Assertion (A): The degree of a polynomial is the same as the highest exponent of the variable.
Reason (R): A polynomial can have multiple variables.
- A) Both A and R are true, and R is the correct explanation of A.
- B) Both A and R are true, but R is not the correct explanation of A.
- C) A is true, but R is false.
- D) A is false, but R is true.
- Answer: B) Both A and R are true, but R is not the correct explanation of A.
- Explanation: While the degree is determined by the highest exponent, multiple variables don't affect this definition.

Assertion (A): A polynomial can have complex coefficients.
Reason (R): Coefficients in polynomials can only be real numbers.
- A) Both A and R are true, and R is the correct explanation of A.
- B) Both A and R are true, but R is not the correct explanation of A.
- C) A is true, but R is false.
- D) A is false, but R is true.
- Answer: C) A is true, but R is false.
- Explanation: Polynomials can indeed have complex coefficients, contrary to the reason.

Assertion (A): The sum of two polynomials is always a polynomial.
Reason (R): The sum of a polynomial and a constant is also a polynomial.
- A) Both A and R are true, and R is the correct explanation of A.
- B) Both A and R are true, but R is not the correct explanation of A.
- C) A is true, but R is false.
- D) A is false, but R is true.
- Answer: A) Both A and R are true, and R is the correct explanation of A.
- Explanation: Both statements are valid and the sum of polynomials maintains the polynomial nature.

Assertion (A): The polynomial $f(x) = 3x^3 + 2x - 4$ has a degree of 3.
Reason (R): The degree of a polynomial is determined by its leading term.
- A) Both A and R are true, and R is the correct explanation of A.
- B) Both A and R are true, but R is not the correct explanation of A.
- C) A is true, but R is false.
- D) A is false, but R is true.
- Answer: A) Both A and R are true, and R is the correct explanation of A.
- Explanation: The leading term $3x^3$ confirms the degree is 3.

Assertion (A): The product of two polynomials is a polynomial.
Reason (R): Polynomials are closed under addition, subtraction, and multiplication.
- A) Both A and R are true, and R is the correct explanation of A.
- B) Both A and R are true, but R is not the correct explanation of A.
- C) A is true, but R is false.
- D) A is false, but R is true.
- Answer: A) Both A and R are true, and R is the correct explanation of A.
- Explanation: The closure property of polynomials validates both statements.

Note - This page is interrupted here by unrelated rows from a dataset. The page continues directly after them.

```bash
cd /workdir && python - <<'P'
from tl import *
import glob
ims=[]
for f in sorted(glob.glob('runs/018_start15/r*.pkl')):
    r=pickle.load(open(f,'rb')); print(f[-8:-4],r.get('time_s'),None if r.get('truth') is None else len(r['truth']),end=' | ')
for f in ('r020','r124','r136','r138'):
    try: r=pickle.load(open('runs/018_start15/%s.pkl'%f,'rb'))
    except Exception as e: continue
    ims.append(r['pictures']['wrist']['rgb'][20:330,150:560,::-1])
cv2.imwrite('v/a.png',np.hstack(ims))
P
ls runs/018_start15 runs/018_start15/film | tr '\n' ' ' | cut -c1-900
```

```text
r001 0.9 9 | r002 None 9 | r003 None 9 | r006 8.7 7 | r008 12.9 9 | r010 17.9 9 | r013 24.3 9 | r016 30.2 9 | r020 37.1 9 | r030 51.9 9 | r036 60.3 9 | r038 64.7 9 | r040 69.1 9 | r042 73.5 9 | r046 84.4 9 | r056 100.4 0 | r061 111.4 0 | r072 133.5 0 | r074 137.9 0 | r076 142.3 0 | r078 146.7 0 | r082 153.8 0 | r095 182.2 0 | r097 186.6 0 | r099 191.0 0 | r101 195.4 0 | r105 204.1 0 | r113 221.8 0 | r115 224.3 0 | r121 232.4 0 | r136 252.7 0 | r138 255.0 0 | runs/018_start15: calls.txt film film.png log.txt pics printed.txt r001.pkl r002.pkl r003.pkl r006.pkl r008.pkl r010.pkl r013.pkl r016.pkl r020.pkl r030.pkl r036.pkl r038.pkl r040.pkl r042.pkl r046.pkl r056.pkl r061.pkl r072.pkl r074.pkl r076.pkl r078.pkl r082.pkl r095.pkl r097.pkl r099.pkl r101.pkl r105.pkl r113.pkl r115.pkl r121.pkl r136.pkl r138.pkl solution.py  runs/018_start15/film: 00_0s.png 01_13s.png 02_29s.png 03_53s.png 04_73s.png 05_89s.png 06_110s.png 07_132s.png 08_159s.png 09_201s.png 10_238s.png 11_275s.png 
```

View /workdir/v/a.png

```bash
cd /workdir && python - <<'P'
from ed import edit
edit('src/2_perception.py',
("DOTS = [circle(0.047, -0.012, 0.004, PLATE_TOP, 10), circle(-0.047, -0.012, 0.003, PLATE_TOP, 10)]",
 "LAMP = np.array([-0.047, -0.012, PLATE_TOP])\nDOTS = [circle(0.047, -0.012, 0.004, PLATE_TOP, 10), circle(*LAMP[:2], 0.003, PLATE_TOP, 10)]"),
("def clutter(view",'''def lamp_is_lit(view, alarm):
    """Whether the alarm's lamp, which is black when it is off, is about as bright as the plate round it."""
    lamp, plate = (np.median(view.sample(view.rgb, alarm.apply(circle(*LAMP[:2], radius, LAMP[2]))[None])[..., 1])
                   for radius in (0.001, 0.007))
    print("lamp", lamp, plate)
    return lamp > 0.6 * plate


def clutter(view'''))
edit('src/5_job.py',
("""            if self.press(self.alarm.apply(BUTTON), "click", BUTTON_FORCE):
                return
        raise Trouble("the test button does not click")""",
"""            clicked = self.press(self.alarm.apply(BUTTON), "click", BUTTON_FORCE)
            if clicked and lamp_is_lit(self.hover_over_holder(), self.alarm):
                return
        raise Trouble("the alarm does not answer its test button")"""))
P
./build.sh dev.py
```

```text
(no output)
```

Assertion (A): The polynomial $f(x) = x^2 + 1$ has real zeroes.
Reason (R): A polynomial of degree 2 must have real roots.
- A) Both A and R are true, and R is the correct explanation of A.
- B) Both A and R are true, but R is not the correct explanation of A.
- C) A is true, but R is false.
- D) A is false, but R is true.
- Answer: D) A is false, but R is true.
- Explanation: The polynomial $x^2 + 1$ has no real roots (the roots are imaginary), even though it is a degree 2 polynomial.

Assertion (A): A polynomial can have both rational and irrational roots.
Reason (R): The roots of a polynomial are determined by the coefficients.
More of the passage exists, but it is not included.